Слегка побледнев, он выплюнул мундштук и, медленно повернув голову в сторону выстрела, на крыше одного из бывших дровяных складов увидел еще одного «шкета», держащего на изготовку револьверный карабин с коротким стволом.
– Ну и как? – спросил Голован. – Убедительно?
Татарин зло взглянул на него, но промолчал.
– Прикажи своим убрать шпалеры[66], – жестко произнес Голован, – иначе в полминуты всех вас положим, вы и пикнуть не успеете. Спрячете пушки вы, не станем палить и мы. В конце концов, ты сам предложил «побармить»…
Татарин пару мгновений сверлил Голована взглядом, а потом кивнул подручным, и те спрятали револьверы в карманы.
– Лады, – сквозь зубы процедил он. – Побазарим… Ты зачем к мохнатому моему в контору полез? Дело не ты налаживал, не тебе и бабки штопать[67].
– Так я ж не знал, что Зильбертовский под тобой ходит и пенку с кановских матрен уже есть кому снимать, – ответил Голован. – А так сам посуди: завел мохнатый две подпольные матрены, жирует… Грех за вымя его не пощупать да тырбанить[68] не заставить.
– Это мое, – безапелляционно заявил Татарин. – Нямлишь?[69]
– Теперь нямлю, – с затаенной насмешкой произнес Голован.
– Тогда амба лясы точить, схлестнулись[70], – завершил разговор Татарин и остро посмотрел на Голована: – И смотри, Жиган. Чуется мне, не последняя это наша встреча.
– И ты смотри, Татарин, – в том же тоне ответил Голован.
На том и разошлись…
31 мая ночью взяли городской ломбард, проникнув в кассу через помещение канцелярии точно так, как это некогда сделал Инженер.
Одного охранника связали и заткнули рот кляпом, а вот другой оказал сопротивление. Он оттолкнул Козыря и успел достать револьвер. Скорее всего, охранник попал бы Козырю аккурат в голову и готов был уже спустить курок, но Голован успел выстрелить первым. Неизвестно, слышен был выстрел на улице или в соседних домах, но работать надлежало быстро. О чем Голован и попросил настоятельно Вальку Волчка, в ответ на что Валя понимающе кивнул.

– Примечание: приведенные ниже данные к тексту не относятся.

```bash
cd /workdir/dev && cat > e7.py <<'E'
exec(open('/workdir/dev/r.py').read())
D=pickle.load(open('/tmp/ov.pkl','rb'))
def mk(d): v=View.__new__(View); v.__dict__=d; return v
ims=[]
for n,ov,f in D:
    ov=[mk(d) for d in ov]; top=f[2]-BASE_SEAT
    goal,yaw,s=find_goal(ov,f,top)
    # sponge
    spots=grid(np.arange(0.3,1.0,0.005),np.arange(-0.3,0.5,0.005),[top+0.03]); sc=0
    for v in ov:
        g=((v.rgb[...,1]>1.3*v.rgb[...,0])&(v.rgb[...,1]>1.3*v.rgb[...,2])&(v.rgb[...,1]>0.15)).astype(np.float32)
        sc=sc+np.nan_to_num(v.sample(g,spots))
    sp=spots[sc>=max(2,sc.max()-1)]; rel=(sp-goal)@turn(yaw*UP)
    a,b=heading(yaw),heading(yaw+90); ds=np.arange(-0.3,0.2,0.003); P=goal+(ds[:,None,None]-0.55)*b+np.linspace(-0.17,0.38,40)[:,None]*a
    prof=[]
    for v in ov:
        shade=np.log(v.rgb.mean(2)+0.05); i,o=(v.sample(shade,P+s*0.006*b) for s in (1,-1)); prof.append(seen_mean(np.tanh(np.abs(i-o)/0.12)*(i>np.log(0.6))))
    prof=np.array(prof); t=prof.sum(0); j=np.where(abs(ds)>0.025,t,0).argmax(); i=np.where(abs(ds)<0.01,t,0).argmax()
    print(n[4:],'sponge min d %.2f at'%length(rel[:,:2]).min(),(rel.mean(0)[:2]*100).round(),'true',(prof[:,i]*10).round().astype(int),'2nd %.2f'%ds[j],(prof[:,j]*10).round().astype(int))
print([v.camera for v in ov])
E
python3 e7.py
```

Медведя на лапу Волчок взял быстро, ловко и без единой царапинки. Несгораемый шкаф в хранилище ломбарда был выпуска начала века и по сравнению со шкафом, который стоял в кабинете председателя правления акционерного общества «Канцелярист», являлся относительно несложным: сувальдный замок с десятью ригелями, закрытый на два оборота, и английский замочек в дверце, закрывающей секретное отделение. С этим видом несгораемых шкафов и касс Валю познакомил еще в самом начале его учебы на медвежатника дедушка Аркадий Степанович, и теперь он вскрывал такие сейфы минут за двенадцать. Так случилось и сейчас. То ли хозяева ломбарда денег на новый шкаф пожалели, то ли приобрести новый руки не дошли… В общем, положились на авось. За что и поплатились восемьюстами тысячами новых рублей и почти двумя пудами золотых и серебряных украшений и предметов обихода, с камушками и без оных, приготовленных к вывозу в Гохран Наркомфина.
Когда уже собирались выходить из дверей ломбарда, стоящий на шухере Живчик заметил милицейский наряд.
– Мусора. Трое! – метнулся он к Кочету. – Сюда дыбают[71], кажись.
Похоже, выстрел все же был услышан. Или кто-то из бдительных граждан телефонировал в ближайший отдел милиции и сообщил о нем.
Кочет доложился Головану. Тот долго не раздумывал:
– Что ж, надо встретить гостей. Возьми всех пацанов, перекройте улицу, устройте мусорам заслон и дайте нам спокойно уйти. Потом уходите сами. Можете положить всех «легавых». Главное, чтоб они вас не срисовали…
Голован, Козырь и Валька успели погрузиться в повозку еще до выстрелов. Услышали они их, отъехав от здания ломбарда саженей на восемьдесят.